Grüderich: Ich glaube, dass es ein torreicheres Spiel wird als das Halbfinale am Dienstag, ich tippe mal auf 2:1 für Deutschland, aber es kann auch umgekehrt sein oder wieder „Pendels“, also Elfmeterschießen, geben. Ich weiß es wirklich nicht. Tausende Argentinier sind jetzt auf dem Weg nach Rio, um die Mannschaft zu unterstützen. Dann haben sie ja den Papst, auf den hoffen sie auch: Der hat ja schon einmal im Tor gestanden beziehungsweise am Pfosten…

Was halten die Argentinier von Joachim Löws Team?

Grüderich: Insgesamt gibt es hier viel Sympathie für Deutschland. Am Sonntag wird man davon aber 90 Minuten Pause machen. Fernsehen und Presse haben übrigens sehr genau wahrgenommen, wie die Deutschen den Sieg über Brasilien „verkraftet“ haben. Dass Löw nicht ein einziges Lachen und auch keinen Freudenausbruch mehr gezeigt hat, als es peinlich wurde, hat man sensibel wahrgenommen. Auch, dass die deutsche Mannschaft nach dem Sieg nicht ausgelassen gefeiert hat, sondern selbst fast bedrückt vom Platz gegangen ist, ist hier sehr positiv aufgenommen worden. Man tritt hier nicht auf Geschlagene, da haben sich die Deutschen viele Pluspunkte geholt. Sie waren „Caballeros“, wie die Zeitungen geschrieben haben, also „Gentleman“.

Wo werden Sie das Finale schauen?

Grüderich: Ich weiß es noch nicht. Draußen kann man Public Viewing machen, aber wie gesagt, es ist hier recht kalt, so werden wir in irgendeiner Bar oder vielleicht auch in der deutschen Botschaft schauen. Die Botschaft hatte hier – meist zu Bier und weißen Würsten – ein paarmal eingeladen, wenn Deutschland gespielt hat. Die Spiele Deutschlands und Argentiniens haben wir in der Schule – soweit sie in die Schulzeit fielen – gemeinsam geschaut.

Haben Sie sich gut eingelebt?

Grüderich: Ja. Buenos Aires bietet sehr viel Lebensqualität, ist unendlich groß aber – verglichen mit anderen südamerikanischen Städten – recht aufgeräumt. Das Essen ist sehr gut, weil sich die Argentinier nicht den Spaß am Leben nehmen lassen, obwohl hier ja Dauerkrise herrscht. Ins Restaurant geht man immer, bevorzugt am Wochenende mit der ganzen Familie. Das sind schonmal zehn bis 15 Personen mit Opa und Oma und drei bis vier Enkeln.
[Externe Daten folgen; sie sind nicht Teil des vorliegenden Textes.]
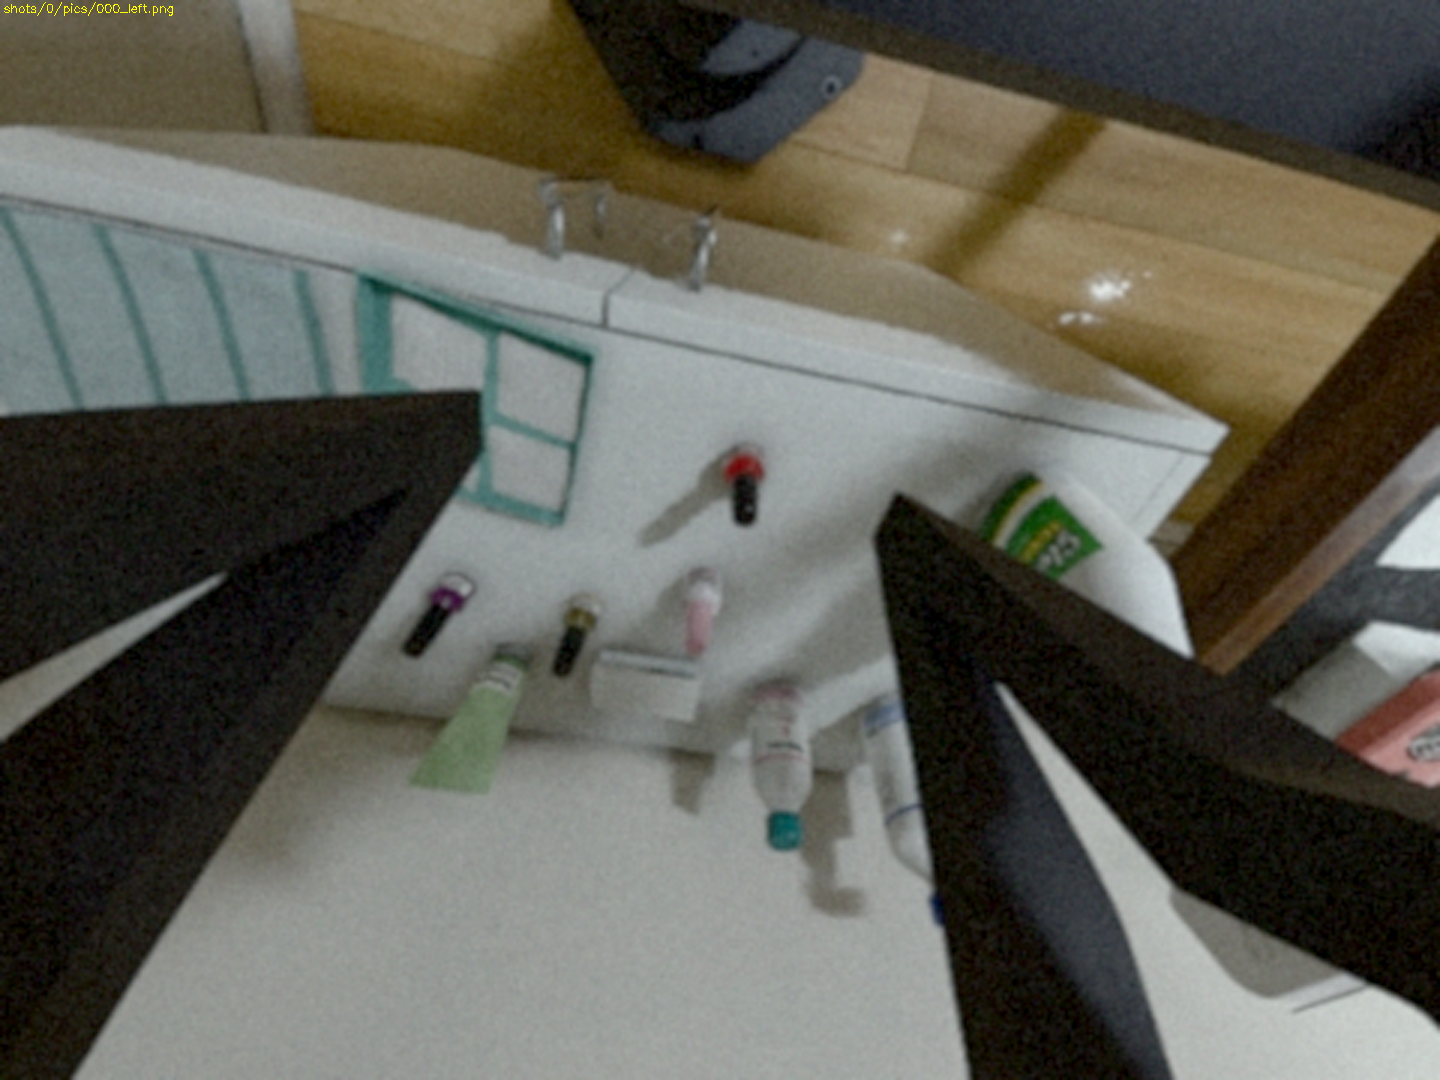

Wie würden sie die Menschen in Ihrer neuen Heimat charakterisieren?

Grüderich: Die Menschen sind sehr herzlich, ich bin überall immer gut aufgenommen worden. Man ist sehr interessiert aneinander. Es wird mehr über Privates gesprochen als bei uns. Die Argentinier unterscheiden nicht so wie bei uns zwischen Job und Freizeit. Die Arbeit ist Teil des Lebens und zum Leben gehört eben auch Privates. Hier fängt man später an zu arbeiten und arbeitet länger. Um 22 Uhr gibt es Essen, das zieht sich dann schon mal bis 1 Uhr hin. Da kann man am nächsten Tag nicht so früh aufstehen und wer es dennoch muss, der schläft halt im Zug oder im Bus noch ein wenig.